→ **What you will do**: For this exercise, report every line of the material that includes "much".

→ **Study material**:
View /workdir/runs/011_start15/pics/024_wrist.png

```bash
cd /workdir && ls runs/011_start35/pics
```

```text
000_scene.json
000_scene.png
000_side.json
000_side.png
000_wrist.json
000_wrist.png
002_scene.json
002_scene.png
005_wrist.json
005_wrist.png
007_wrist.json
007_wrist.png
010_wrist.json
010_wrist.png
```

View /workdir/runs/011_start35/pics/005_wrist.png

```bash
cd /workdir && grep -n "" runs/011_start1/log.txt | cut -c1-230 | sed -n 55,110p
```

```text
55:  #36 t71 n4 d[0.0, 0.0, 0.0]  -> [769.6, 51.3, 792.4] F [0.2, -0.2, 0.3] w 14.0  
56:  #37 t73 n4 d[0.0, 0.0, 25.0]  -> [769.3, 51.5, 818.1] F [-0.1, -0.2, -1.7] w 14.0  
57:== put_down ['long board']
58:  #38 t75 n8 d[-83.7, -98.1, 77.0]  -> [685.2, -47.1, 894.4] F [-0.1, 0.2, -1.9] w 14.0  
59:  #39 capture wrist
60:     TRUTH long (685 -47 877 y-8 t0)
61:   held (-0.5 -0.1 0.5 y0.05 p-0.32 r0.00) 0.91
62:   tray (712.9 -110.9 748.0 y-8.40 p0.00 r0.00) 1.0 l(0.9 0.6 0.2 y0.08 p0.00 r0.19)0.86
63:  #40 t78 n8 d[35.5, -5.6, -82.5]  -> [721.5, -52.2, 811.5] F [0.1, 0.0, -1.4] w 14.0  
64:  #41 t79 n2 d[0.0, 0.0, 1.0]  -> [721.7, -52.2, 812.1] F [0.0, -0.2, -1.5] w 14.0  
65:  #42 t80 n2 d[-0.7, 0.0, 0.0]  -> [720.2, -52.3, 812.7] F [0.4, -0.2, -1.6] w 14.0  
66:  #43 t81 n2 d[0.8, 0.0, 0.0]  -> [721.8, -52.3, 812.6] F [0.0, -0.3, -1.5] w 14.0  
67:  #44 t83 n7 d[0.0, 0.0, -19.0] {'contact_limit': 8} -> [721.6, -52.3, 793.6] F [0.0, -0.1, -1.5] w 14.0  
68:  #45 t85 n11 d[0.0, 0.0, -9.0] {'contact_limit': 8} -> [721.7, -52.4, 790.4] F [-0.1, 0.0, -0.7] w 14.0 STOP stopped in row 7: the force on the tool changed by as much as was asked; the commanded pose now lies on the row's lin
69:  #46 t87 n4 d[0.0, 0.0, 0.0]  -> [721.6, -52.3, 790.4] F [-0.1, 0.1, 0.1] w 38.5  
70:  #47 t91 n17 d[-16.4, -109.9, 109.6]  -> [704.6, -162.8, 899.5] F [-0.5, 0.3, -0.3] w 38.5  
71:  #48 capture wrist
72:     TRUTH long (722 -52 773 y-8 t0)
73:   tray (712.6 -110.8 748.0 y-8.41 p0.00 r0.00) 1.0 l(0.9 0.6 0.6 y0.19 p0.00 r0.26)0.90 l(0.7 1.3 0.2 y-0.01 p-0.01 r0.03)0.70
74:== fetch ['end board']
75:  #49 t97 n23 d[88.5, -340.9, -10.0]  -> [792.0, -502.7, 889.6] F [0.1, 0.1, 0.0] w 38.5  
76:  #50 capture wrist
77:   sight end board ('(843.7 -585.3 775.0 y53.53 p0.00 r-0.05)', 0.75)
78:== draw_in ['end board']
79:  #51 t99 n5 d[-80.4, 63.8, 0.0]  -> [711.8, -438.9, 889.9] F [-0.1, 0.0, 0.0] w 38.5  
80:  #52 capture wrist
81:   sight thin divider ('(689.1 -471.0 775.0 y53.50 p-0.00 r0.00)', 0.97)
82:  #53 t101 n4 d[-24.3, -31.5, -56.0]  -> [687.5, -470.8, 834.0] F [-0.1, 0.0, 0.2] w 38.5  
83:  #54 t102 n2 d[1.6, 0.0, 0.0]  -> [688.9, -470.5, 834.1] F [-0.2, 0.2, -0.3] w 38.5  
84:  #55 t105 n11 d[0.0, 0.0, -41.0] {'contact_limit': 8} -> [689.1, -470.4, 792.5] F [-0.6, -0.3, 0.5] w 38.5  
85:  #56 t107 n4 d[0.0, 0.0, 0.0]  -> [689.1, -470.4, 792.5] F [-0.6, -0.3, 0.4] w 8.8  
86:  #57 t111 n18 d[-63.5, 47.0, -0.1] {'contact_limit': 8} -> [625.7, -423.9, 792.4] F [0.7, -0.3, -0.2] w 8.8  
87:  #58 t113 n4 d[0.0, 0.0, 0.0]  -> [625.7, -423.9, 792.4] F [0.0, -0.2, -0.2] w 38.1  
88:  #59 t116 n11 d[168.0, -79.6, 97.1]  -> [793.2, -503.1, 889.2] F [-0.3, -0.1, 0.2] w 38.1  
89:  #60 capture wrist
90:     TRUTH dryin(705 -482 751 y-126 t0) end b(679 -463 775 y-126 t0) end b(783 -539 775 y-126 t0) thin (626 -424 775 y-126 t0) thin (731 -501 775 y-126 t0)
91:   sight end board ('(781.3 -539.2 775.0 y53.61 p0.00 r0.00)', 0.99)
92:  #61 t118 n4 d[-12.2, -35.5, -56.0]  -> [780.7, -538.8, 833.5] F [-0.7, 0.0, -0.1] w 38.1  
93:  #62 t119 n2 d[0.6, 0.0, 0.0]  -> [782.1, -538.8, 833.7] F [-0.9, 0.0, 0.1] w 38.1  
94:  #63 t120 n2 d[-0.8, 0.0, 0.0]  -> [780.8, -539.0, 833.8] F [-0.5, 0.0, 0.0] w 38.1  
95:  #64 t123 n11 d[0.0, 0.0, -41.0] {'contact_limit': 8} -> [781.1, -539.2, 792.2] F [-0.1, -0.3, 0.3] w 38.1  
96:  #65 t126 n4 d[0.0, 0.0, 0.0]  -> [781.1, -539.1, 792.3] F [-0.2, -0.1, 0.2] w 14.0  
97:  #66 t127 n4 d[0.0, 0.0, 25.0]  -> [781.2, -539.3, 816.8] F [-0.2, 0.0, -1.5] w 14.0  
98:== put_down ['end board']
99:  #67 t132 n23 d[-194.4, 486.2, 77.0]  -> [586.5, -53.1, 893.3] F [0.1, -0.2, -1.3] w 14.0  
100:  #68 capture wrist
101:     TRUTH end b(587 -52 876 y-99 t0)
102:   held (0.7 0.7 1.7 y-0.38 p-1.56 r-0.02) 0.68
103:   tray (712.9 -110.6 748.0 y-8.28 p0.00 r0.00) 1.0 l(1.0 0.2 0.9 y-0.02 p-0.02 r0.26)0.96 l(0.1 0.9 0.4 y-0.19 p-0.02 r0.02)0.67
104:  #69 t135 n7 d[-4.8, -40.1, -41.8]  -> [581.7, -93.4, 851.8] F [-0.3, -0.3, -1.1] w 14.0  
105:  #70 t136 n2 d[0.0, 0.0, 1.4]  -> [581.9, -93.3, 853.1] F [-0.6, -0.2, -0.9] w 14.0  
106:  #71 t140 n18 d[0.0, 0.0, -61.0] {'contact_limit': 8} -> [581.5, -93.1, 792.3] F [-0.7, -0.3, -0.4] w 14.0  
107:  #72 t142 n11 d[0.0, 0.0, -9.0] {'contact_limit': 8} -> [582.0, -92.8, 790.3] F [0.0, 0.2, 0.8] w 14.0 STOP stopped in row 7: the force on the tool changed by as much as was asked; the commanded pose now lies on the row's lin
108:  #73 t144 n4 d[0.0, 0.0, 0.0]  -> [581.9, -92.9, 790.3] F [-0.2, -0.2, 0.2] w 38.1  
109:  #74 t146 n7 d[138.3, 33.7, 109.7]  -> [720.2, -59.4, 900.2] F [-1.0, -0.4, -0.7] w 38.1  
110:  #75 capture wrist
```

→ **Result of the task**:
68:  #45 t85 n11 d[0.0, 0.0, -9.0] {'contact_limit': 8} -> [721.7, -52.4, 790.4] F [-0.1, 0.0, -0.7] w 14.0 STOP stopped in row 7: the force on the tool changed by as much as was asked; the commanded pose now lies on the row's lin
107:  #72 t142 n11 d[0.0, 0.0, -9.0] {'contact_limit': 8} -> [582.0, -92.8, 790.3] F [0.0, 0.2, 0.8] w 14.0 STOP stopped in row 7: the force on the tool changed by as much as was asked; the commanded pose now lies on the row's lin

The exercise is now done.